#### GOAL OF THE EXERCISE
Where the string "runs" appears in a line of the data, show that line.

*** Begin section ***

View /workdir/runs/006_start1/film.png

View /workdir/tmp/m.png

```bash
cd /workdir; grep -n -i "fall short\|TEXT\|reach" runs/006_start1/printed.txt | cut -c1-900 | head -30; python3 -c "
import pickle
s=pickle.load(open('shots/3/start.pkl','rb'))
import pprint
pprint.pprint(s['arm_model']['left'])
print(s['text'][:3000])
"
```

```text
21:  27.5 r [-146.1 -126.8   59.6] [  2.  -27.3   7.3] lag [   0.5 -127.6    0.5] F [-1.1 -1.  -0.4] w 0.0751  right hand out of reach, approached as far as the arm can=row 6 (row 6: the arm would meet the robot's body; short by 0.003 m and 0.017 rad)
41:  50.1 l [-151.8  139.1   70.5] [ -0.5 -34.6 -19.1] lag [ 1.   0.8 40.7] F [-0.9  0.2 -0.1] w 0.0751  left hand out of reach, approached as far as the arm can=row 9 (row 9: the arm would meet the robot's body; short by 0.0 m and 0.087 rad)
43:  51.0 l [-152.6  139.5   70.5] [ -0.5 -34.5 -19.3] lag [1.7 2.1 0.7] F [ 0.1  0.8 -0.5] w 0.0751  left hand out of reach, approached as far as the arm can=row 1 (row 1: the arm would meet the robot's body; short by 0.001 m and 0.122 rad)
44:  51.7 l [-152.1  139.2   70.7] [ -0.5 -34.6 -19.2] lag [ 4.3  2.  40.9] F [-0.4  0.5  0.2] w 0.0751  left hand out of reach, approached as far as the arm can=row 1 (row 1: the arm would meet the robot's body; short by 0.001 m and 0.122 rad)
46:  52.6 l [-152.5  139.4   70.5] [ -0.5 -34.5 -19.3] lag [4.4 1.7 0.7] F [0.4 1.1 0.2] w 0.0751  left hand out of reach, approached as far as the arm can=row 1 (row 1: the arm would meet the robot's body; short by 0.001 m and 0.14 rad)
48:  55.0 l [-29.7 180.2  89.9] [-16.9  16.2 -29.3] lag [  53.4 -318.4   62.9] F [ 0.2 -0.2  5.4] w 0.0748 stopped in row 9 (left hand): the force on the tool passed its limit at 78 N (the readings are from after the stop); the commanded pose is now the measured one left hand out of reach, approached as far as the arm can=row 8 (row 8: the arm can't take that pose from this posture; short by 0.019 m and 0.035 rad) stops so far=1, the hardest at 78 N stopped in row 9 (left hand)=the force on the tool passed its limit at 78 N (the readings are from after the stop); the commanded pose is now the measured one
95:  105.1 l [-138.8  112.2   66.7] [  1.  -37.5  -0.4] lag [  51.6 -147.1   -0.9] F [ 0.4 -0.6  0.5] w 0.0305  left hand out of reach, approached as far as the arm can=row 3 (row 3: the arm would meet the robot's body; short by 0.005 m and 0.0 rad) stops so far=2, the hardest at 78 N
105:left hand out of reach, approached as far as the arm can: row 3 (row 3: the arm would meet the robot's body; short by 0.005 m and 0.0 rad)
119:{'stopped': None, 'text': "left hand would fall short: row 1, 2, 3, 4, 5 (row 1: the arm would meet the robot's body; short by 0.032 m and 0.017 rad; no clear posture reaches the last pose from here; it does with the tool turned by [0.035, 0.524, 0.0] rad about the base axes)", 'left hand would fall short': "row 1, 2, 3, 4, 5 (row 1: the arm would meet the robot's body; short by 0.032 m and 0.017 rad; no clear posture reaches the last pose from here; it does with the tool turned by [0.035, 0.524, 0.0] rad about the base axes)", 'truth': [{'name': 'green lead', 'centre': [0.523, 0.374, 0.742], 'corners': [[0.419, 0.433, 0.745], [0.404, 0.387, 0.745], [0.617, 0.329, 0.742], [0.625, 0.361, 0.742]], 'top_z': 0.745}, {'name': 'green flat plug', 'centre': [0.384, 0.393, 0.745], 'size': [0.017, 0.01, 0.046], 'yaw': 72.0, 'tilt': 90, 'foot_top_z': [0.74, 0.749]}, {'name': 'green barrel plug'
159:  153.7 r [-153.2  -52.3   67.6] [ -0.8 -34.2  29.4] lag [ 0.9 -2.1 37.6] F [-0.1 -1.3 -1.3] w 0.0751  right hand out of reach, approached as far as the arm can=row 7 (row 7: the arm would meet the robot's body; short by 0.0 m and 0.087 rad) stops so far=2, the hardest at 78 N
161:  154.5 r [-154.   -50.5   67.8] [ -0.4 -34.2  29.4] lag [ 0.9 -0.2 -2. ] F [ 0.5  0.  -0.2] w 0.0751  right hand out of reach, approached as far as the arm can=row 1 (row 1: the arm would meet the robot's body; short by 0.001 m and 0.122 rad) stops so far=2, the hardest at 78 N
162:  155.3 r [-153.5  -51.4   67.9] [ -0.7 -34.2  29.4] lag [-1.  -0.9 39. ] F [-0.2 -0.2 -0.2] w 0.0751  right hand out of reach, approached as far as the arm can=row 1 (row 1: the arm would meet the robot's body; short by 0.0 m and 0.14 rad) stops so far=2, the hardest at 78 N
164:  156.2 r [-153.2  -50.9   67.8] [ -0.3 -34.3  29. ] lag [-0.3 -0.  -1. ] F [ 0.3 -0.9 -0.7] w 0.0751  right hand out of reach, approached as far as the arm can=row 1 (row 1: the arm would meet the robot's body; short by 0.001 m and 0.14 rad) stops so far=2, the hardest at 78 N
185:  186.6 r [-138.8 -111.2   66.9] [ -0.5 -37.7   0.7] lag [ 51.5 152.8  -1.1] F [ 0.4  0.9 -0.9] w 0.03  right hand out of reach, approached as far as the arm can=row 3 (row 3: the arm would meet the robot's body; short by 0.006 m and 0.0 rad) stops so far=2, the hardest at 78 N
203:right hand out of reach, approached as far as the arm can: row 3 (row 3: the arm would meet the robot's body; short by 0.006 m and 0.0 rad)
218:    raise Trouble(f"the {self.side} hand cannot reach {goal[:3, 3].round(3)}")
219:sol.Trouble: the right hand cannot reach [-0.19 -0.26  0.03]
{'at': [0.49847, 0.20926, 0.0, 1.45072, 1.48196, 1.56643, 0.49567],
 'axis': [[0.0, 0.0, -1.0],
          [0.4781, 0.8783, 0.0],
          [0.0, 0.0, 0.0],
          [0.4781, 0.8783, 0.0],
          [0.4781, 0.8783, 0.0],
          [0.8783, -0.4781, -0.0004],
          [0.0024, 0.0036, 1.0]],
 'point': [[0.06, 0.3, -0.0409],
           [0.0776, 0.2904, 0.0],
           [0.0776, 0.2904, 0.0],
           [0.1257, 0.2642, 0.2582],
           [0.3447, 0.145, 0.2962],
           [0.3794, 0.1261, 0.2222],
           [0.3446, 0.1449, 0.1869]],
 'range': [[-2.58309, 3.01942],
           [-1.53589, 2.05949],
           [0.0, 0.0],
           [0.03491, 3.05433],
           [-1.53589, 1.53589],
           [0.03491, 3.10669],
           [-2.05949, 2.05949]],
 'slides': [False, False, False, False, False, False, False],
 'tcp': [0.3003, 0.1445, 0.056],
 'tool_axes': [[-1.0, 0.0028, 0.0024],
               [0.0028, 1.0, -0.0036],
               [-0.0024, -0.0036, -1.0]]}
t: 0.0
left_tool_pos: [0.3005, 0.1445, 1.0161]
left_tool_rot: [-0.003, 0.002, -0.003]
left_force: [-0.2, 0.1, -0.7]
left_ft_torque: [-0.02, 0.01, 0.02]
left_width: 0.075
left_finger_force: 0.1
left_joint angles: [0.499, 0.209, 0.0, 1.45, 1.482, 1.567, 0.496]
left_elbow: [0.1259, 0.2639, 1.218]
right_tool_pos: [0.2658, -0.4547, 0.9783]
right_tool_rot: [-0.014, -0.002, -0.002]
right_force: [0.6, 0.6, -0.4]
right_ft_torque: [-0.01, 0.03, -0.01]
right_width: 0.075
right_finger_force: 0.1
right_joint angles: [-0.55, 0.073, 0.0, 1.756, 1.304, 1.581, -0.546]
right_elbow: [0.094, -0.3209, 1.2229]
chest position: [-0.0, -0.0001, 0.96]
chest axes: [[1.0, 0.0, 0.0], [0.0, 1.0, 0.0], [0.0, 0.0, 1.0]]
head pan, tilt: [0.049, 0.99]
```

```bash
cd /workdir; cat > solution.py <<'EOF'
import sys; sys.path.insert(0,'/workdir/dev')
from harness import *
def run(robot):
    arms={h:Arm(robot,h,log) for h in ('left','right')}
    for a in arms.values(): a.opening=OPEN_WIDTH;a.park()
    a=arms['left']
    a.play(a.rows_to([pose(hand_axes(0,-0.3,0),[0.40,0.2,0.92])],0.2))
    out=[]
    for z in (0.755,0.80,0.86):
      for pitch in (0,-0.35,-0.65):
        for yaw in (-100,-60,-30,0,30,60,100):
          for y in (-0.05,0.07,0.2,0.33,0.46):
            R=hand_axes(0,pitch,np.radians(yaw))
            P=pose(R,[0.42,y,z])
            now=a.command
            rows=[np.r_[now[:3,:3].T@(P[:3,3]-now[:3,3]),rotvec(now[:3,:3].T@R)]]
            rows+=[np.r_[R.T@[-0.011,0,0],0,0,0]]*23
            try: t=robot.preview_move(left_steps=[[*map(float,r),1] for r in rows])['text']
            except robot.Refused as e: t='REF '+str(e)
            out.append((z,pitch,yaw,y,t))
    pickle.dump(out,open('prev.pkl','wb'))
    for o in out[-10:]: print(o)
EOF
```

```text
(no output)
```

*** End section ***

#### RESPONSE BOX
View /workdir/runs/006_start1/film.png
cd /workdir; grep -n -i "fall short\|TEXT\|reach" runs/006_start1/printed.txt | cut -c1-900 | head -30; python3 -c "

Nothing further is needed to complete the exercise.